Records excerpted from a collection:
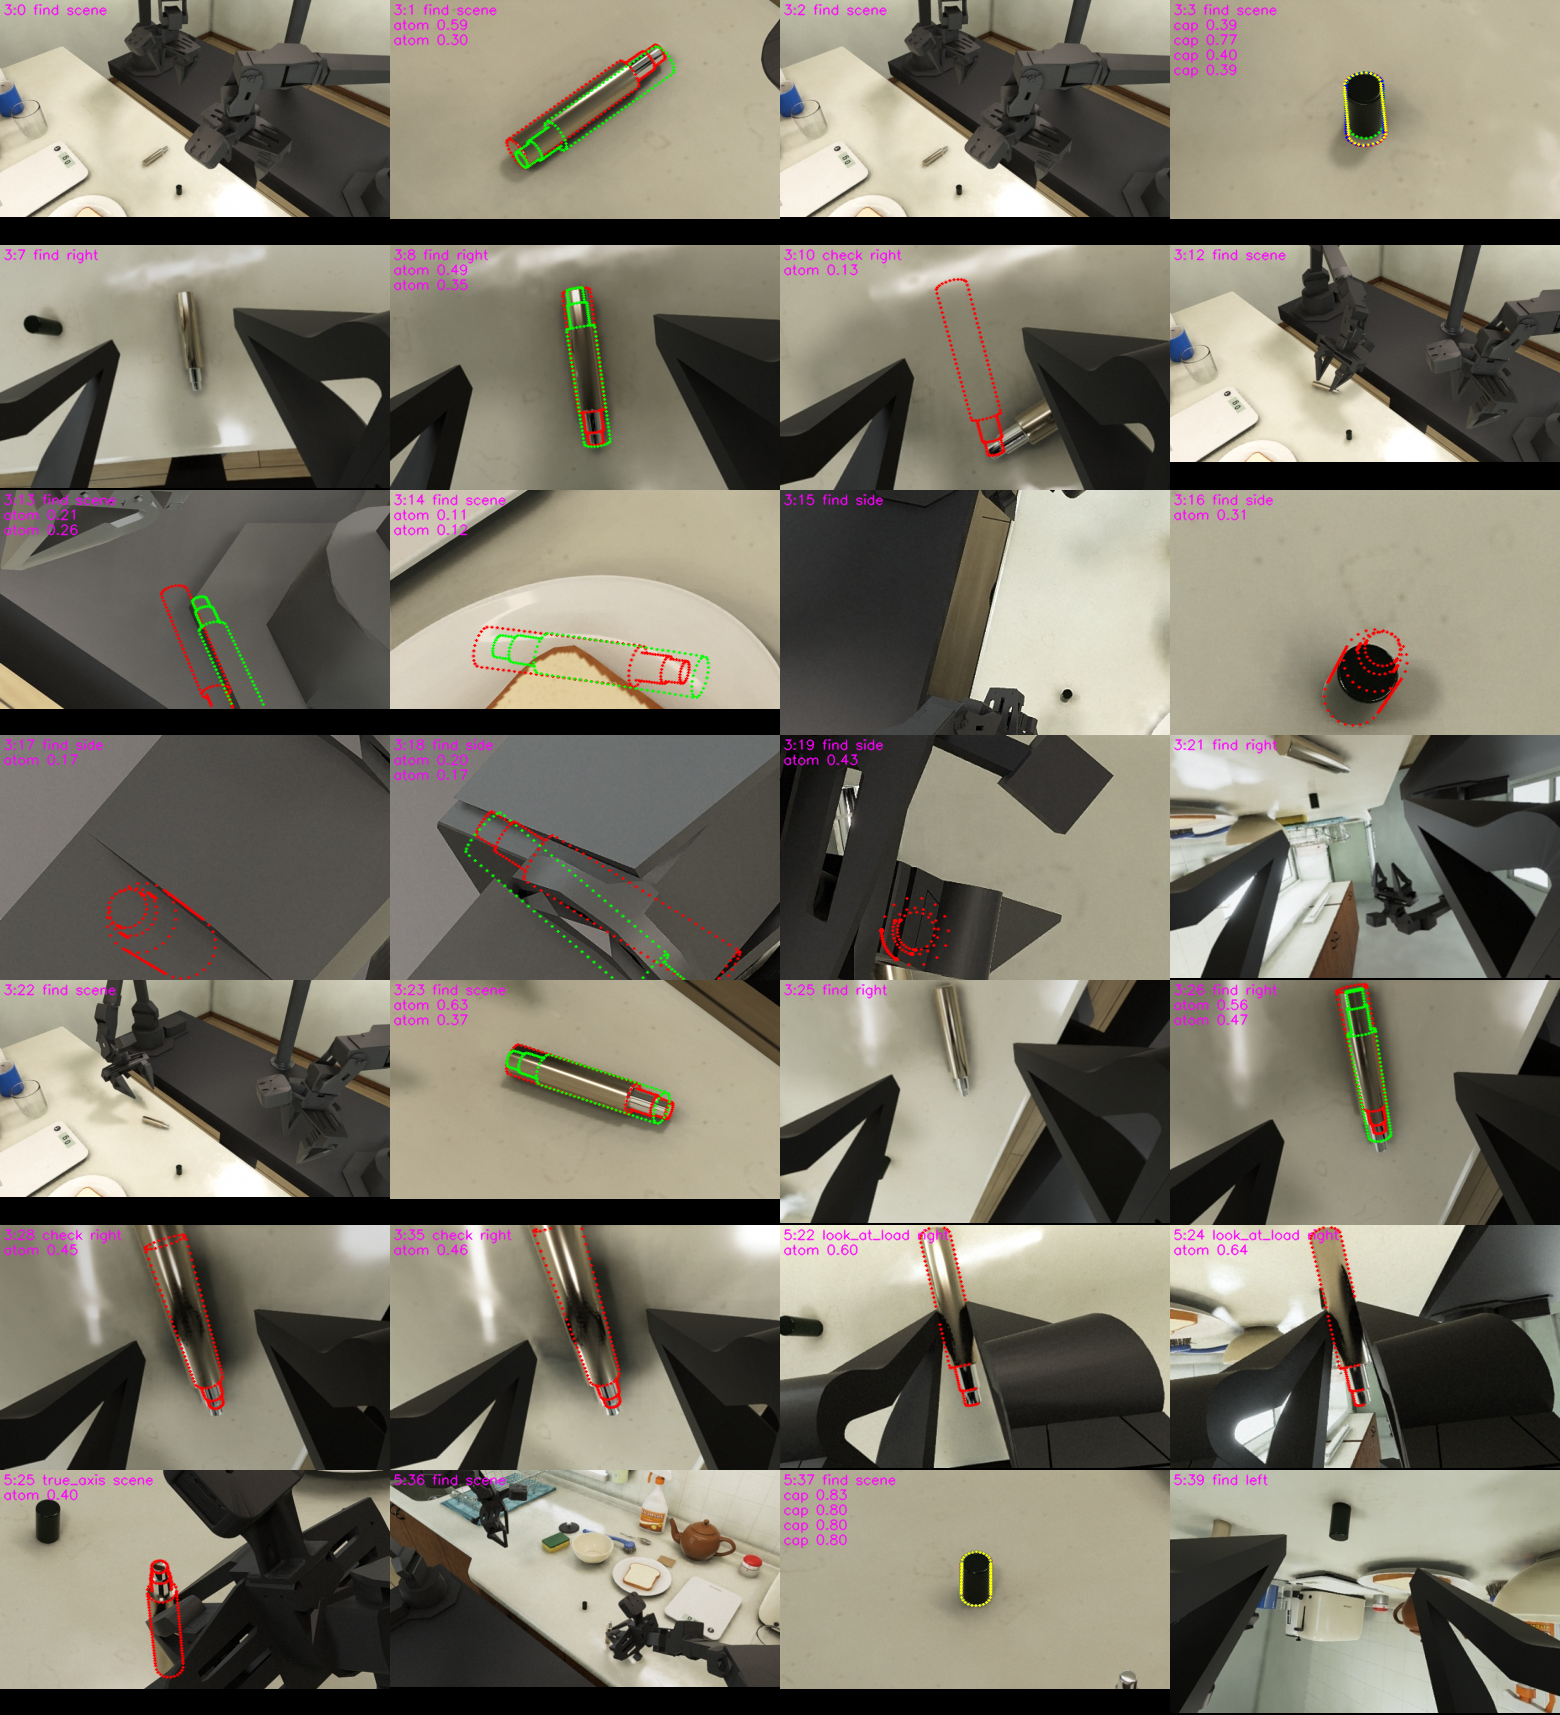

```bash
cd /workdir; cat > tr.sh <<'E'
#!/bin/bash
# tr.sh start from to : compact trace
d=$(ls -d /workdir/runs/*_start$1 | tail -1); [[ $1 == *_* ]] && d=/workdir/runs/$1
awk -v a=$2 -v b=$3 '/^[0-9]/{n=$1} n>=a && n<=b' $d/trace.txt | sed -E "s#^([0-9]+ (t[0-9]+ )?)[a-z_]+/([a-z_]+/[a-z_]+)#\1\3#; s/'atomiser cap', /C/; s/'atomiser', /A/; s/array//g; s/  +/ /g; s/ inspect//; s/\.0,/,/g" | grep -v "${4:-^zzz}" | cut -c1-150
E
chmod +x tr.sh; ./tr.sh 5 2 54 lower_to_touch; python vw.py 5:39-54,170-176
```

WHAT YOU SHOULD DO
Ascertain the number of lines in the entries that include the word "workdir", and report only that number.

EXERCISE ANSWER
2